Vesuvius report sparks alarm

| Fri, 08/31/2007 - 06:52

A Vesuvius hotline was jammed by alarmed callers Thursday after reports that the volcano might be set to erupt.

"One poor old dear wanted to know where to run to," said a civil defence spokesperson, calling the alarm "totally unjustified".

She said the hotline had received hundreds of calls.

The scare was sparked by a front-page report in the US magazine National Geographic, picked up by Italian TV news and radio.

Entitled Vesuvius, Asleep for Now, it claimed that current evacuation plans wouldn't get people out in time if "the world's most dangerous volcano" blew its stack like it did in 79 AD, burying Pompeii.

The prestigious US journal claimed that evacuation plans had "not been significantly updated for five years".

Vesuvius watchers in Naples denied this, saying the plan was revised last year.

"The Civil Defence department is busy installing new signs in all the 'red zone' areas. They'll come in very useful if we have to evacuate hundreds of thousands of people in a few hours," Provincial Civil Defence Director Antonio Borrelli said.

But he stressed that if there really was an "imminent danger" like the one suggested by the magazine, the scientists who made the claims "should give all the information to us so we can bring our plan up to date".

"If there really is an imminent risk, should we be getting ready to leave our city?

"People shouldn't spread rumours that create unjustified fears," Borrelli said.

A restaurant owner in Ercolano, site of the other ancient city destroyed in 79 AD, Herculaneum, told reporters: "We aren't going anywhere.

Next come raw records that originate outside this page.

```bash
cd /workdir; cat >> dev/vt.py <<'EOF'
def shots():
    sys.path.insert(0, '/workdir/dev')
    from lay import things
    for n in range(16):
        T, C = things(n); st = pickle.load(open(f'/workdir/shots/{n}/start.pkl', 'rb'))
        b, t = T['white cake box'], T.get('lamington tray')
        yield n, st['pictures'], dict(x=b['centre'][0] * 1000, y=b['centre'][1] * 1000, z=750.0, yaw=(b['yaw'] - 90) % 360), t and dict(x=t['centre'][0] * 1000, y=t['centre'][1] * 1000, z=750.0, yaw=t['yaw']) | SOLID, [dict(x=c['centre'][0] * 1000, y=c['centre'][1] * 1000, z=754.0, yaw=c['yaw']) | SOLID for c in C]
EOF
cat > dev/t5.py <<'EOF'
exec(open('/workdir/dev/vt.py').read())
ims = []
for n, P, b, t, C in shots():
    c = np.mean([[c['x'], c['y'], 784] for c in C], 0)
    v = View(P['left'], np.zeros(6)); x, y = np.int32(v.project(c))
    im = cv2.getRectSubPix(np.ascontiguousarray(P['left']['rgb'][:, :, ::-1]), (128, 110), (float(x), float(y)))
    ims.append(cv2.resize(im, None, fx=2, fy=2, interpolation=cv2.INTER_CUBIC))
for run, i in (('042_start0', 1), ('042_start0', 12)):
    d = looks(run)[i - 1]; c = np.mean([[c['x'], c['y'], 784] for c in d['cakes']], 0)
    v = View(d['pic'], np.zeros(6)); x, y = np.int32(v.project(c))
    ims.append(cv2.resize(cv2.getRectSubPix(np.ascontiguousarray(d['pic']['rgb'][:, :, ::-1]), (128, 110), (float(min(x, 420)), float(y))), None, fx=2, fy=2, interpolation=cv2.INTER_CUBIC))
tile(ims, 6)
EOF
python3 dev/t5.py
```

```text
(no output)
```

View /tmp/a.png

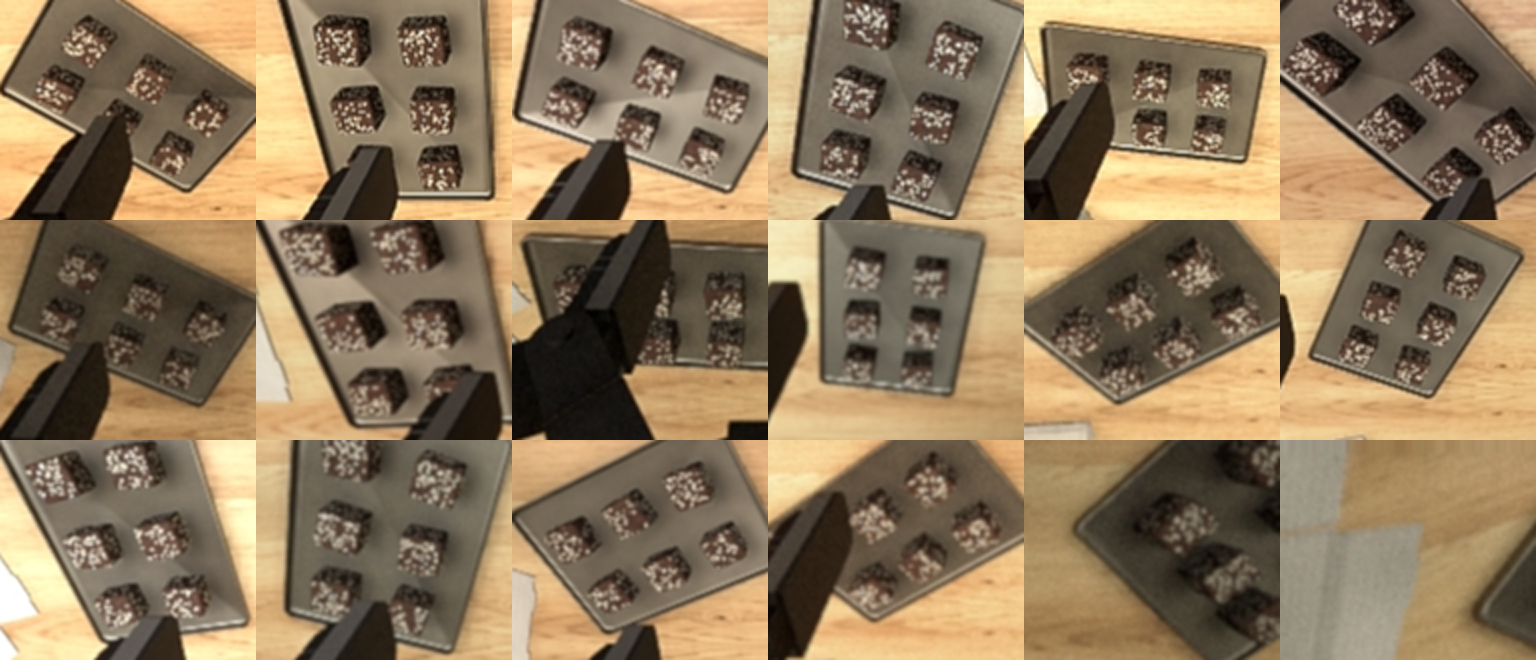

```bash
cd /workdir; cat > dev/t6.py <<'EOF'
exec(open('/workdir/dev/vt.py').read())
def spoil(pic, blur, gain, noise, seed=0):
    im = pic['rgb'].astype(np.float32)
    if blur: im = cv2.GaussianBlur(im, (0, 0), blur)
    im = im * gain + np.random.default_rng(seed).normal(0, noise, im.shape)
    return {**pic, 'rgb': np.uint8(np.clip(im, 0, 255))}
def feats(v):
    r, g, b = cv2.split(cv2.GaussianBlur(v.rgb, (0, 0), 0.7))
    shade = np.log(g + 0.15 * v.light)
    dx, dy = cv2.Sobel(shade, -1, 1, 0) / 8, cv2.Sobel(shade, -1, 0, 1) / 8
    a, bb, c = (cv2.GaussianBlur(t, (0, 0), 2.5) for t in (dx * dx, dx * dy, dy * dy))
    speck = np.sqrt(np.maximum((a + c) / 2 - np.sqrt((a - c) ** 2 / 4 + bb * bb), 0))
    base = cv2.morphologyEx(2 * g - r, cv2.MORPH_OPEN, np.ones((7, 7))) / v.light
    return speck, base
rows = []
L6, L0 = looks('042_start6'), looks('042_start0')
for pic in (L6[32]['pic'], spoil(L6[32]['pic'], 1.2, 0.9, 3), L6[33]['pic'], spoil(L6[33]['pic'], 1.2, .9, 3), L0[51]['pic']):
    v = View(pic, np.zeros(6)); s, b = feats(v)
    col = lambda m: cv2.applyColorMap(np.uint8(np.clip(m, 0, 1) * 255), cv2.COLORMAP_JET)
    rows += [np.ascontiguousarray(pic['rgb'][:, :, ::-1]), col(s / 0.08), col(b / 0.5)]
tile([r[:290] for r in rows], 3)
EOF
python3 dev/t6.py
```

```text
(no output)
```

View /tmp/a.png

These reports come out every other year".

PREVIOUS CLAIMS ALSO DISMISSED.

In recent years, Naples officials have repeatedly played down reports that Vesuvius might be set to blow.

In March 2006, a US vulcanologist claimed the volcano had "a 50% chance" of sowing disaster before the year was out, unless current evacuation plans were changed.

The warning from Buffalo University's Michael Sheridan was described as "absolutely devoid of scientific basis" by the head of Italy's Vulcanology Institute INGV, Enzo Boschi.

Sheridan had published an article in the US Proceedings of the National Academy of Sciences (PNAS) claiming that Vesuvius was set for a repetition of a largely ignored 4,000 BC eruption that spread fire and ash in a 17km radius.

Such an event would threaten the whole of Naples, not just the southern slopes covered by current emergency plans.

Italian scientists claim the Vesuvius evacuation plan is the most advanced in the world.

Top vulcanologist Franco Barberi recently said that even in the worst-case scenario, the plan would enable the threatened populace to be smoothly evacuated.

Italy has created simulations of all possible kinds of eruptions, Barberi said.

Recent eruption forecasts have varied, saying the sleeping giant could slumber on for decades or centuries.

The number of people living on the volcano has increased by a bare 2% since the 1980s but the number of inhabited areas has grown by 25%.

The population density in some areas of high risk has now reached 20,000 to 30,000 per square km and some 3 million people could be seriously affected by any future eruptions.

In the first 15 minutes of a medium-to-large-scale eruption an area within a 7km radius of the volcano could be destroyed.

Around a million people currently live and work in this area and at the current rate of expansion this could swell by a further 190,000 by 2016.

In 2003 authorities in Naples started offering people living on the volcano's slopes hefty cash incentives to move away.

So far there have been few takers.

Vesuvius has erupted about three dozen times since it buried Pompeii and Herculaneum, killing about 2,000 people.

The most serious blast killed some 4,000 people in 1631.